I have a set of 30/60 deg wrenches that I use at work for hydraulic plumbing. Mine are Martin brand. There’s times when they’re the only thing that will work.
I have a 13mm Martin but it is 15⁰/60⁰. I dropped it for the SnapOff 30⁰/60⁰
 
I have a set of 30/60 deg wrenches that I use at work for hydraulic plumbing. Mine are Martin brand. There’s times when they’re the only thing that will work
Here were our 48 presses . 95 feet high , all hydraulic motors and rolls . If it wasn't for hydraulic leaks , air leaks , ink leaks , coolant leaks ...................I wasn't needed ! :grin: 4 high Goss Colorliners .

 
Here were our 48 presses . 95 feet high , all hydraulic motors and rolls . If it wasn't for hydraulic leaks , air leaks , ink leaks , coolant leaks ...................I wasn't needed ! :grin: 4 high Goss Colorliners .

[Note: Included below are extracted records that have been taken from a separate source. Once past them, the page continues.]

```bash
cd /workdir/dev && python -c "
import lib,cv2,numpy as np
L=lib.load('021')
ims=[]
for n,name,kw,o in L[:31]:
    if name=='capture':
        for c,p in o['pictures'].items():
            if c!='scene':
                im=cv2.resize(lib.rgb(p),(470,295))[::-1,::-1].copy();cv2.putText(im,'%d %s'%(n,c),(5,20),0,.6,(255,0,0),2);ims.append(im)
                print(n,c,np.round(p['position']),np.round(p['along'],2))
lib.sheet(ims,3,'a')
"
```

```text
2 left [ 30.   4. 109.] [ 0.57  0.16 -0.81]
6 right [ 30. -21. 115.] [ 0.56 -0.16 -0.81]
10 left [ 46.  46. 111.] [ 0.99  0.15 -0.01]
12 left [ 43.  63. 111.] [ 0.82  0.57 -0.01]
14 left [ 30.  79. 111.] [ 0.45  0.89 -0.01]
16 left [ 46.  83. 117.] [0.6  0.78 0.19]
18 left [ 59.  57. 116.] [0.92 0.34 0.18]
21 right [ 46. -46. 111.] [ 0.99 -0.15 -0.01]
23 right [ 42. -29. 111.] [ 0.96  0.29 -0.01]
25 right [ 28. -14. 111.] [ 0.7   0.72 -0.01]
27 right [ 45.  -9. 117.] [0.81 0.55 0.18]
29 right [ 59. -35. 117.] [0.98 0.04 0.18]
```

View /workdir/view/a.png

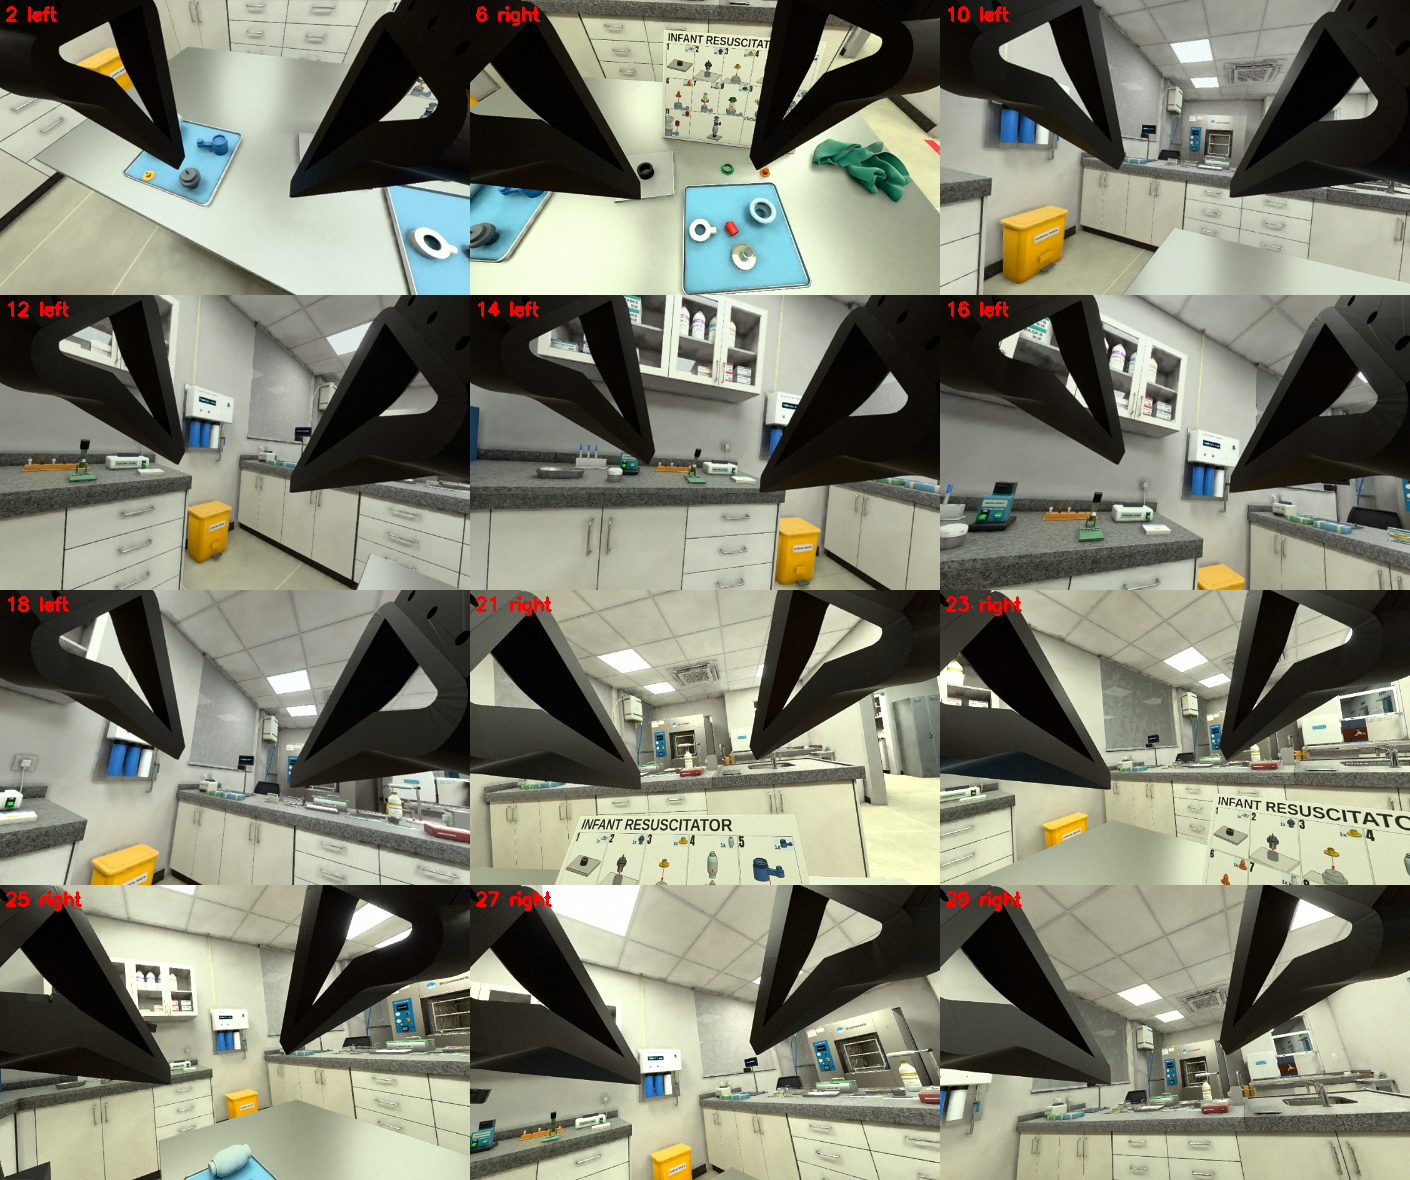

I will never get tired of learning how things are made.
 
I worked a short 6 months at a printing plant. This was in 1980-81, and we were printing the Saturday/Sunday comics for most of the east of the Mississippi papers. The press was originally used by either Playboy or Penthouse, cannot remember which. 3 4 color sections with paper dust and inks in the air for us to breath in. These were oil paper inks. The more modern offset presses in the other section of the plant used a water based ink but they ran even hotter than the machine I was on. I left as I was coughing up crap all the time. Not a great place to work in. Greater Buffalo Press closed a few years ago.